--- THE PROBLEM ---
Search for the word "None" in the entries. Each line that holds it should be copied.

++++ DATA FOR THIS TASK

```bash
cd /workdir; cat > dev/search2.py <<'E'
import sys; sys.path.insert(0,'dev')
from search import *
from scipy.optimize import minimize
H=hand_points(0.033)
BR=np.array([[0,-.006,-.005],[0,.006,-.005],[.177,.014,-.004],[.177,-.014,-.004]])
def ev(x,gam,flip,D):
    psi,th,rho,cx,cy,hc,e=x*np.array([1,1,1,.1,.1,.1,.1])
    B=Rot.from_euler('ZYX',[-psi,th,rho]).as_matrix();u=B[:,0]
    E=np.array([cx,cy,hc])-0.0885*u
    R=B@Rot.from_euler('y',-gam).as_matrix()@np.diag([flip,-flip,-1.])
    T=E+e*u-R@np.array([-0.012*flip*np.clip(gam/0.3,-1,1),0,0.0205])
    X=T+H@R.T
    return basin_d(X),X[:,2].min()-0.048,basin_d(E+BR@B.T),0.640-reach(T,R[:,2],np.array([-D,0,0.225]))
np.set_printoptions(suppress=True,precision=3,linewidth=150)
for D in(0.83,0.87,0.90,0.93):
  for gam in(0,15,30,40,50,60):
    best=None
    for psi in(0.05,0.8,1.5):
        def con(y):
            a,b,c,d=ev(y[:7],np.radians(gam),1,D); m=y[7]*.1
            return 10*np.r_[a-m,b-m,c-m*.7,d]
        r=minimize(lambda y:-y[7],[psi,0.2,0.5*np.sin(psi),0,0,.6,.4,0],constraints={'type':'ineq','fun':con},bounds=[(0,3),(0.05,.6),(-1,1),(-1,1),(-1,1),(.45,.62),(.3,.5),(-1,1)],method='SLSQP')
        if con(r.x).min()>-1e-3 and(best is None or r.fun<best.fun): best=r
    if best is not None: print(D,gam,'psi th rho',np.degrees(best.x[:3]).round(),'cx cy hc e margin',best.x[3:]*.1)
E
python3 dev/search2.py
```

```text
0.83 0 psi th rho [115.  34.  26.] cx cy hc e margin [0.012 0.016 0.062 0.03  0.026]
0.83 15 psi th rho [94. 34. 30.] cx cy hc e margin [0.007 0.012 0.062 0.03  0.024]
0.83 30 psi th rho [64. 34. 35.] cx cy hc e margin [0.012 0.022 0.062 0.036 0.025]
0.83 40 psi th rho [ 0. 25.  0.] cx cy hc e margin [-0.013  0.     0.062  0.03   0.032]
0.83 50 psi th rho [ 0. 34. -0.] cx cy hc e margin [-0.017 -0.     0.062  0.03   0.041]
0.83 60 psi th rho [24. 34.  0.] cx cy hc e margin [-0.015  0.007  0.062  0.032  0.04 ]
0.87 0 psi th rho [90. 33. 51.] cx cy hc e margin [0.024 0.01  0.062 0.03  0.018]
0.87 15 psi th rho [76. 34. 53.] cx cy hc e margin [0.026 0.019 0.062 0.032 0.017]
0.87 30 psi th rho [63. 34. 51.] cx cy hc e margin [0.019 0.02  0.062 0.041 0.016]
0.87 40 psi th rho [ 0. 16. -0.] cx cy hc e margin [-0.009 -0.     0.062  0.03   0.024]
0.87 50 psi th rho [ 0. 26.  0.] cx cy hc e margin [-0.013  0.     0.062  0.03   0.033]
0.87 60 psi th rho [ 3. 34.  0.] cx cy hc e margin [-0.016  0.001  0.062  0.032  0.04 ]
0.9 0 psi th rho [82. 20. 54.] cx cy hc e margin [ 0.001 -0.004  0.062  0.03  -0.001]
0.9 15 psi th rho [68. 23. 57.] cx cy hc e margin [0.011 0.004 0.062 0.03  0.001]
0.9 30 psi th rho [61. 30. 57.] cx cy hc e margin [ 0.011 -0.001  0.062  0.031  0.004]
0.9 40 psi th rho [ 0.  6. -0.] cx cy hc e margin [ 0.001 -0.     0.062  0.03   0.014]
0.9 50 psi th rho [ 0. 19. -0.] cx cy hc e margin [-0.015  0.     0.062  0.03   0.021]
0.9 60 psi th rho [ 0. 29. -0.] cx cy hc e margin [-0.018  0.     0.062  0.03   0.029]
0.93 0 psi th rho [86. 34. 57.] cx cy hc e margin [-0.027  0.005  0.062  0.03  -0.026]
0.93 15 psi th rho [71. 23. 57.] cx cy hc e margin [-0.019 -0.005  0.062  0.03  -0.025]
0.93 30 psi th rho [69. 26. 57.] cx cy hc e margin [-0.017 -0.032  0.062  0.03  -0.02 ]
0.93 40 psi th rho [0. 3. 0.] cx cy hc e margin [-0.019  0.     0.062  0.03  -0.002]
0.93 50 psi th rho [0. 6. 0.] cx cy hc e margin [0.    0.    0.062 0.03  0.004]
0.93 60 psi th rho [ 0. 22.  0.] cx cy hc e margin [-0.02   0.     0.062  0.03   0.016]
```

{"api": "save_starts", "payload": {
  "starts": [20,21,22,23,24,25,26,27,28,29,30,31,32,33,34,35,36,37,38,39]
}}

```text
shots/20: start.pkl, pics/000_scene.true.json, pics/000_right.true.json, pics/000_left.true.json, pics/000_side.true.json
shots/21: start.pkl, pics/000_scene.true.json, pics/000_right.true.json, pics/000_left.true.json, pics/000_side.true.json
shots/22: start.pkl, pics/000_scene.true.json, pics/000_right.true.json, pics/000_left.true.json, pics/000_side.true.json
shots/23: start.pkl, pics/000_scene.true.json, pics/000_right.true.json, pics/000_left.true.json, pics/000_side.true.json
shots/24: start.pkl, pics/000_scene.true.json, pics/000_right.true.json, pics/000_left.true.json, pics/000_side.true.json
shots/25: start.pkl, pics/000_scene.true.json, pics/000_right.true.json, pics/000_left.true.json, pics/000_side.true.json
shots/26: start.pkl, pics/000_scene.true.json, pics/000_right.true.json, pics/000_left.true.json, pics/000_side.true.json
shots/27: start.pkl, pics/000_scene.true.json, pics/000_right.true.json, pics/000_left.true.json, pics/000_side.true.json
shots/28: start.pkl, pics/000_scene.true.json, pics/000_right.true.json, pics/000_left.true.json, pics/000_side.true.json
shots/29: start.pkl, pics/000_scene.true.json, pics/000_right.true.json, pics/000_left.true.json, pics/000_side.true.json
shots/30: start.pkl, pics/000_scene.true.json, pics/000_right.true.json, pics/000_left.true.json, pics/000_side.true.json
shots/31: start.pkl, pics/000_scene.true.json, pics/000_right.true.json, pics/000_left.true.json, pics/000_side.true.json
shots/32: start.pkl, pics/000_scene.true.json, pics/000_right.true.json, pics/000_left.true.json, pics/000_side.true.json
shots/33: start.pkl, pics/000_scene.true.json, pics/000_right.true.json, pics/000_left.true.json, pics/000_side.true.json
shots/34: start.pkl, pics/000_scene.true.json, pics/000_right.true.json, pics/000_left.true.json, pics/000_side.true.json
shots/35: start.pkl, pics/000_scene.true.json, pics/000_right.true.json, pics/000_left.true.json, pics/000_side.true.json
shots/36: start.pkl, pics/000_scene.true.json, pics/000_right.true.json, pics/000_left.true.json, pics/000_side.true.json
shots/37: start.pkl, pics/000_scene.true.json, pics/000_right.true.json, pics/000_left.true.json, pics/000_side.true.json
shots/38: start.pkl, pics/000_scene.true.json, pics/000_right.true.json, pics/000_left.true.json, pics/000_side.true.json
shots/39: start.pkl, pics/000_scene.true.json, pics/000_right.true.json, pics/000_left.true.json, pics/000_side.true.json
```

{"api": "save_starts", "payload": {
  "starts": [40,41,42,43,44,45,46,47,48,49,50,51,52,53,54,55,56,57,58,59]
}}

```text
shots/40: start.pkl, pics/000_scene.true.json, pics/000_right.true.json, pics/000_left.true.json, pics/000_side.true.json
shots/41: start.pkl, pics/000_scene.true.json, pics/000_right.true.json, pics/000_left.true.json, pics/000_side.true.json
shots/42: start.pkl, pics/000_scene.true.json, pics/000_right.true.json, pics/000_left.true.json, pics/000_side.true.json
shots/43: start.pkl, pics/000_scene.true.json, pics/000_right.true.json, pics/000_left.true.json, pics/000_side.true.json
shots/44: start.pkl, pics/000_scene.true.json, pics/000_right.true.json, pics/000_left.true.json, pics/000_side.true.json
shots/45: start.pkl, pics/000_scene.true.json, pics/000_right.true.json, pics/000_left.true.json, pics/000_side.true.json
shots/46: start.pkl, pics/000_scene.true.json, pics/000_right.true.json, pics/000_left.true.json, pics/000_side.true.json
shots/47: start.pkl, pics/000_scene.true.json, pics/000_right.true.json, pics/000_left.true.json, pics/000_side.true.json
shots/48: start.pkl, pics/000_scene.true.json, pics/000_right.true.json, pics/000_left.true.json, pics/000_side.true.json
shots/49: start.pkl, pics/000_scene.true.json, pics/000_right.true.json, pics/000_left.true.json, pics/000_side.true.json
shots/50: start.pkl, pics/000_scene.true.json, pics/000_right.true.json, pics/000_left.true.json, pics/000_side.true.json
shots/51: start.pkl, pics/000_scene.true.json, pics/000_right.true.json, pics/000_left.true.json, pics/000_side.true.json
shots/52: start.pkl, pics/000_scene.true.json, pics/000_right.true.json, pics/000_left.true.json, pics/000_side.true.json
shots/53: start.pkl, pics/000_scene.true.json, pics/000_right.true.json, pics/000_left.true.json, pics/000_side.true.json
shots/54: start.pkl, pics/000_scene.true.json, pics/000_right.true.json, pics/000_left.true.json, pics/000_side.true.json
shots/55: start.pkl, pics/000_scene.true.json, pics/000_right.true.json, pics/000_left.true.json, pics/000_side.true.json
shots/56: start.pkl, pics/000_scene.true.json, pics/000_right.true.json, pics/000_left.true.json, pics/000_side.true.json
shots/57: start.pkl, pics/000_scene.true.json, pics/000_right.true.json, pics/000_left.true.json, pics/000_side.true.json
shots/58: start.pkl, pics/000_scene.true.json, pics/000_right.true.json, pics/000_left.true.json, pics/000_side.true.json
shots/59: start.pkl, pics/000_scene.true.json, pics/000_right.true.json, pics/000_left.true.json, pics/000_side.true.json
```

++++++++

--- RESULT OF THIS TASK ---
    best=None
        if con(r.x).min()>-1e-3 and(best is None or r.fun<best.fun): best=r
    if best is not None: print(D,gam,'psi th rho',np.degrees(best.x[:3]).round(),'cx cy hc e margin',best.x[3:]*.1)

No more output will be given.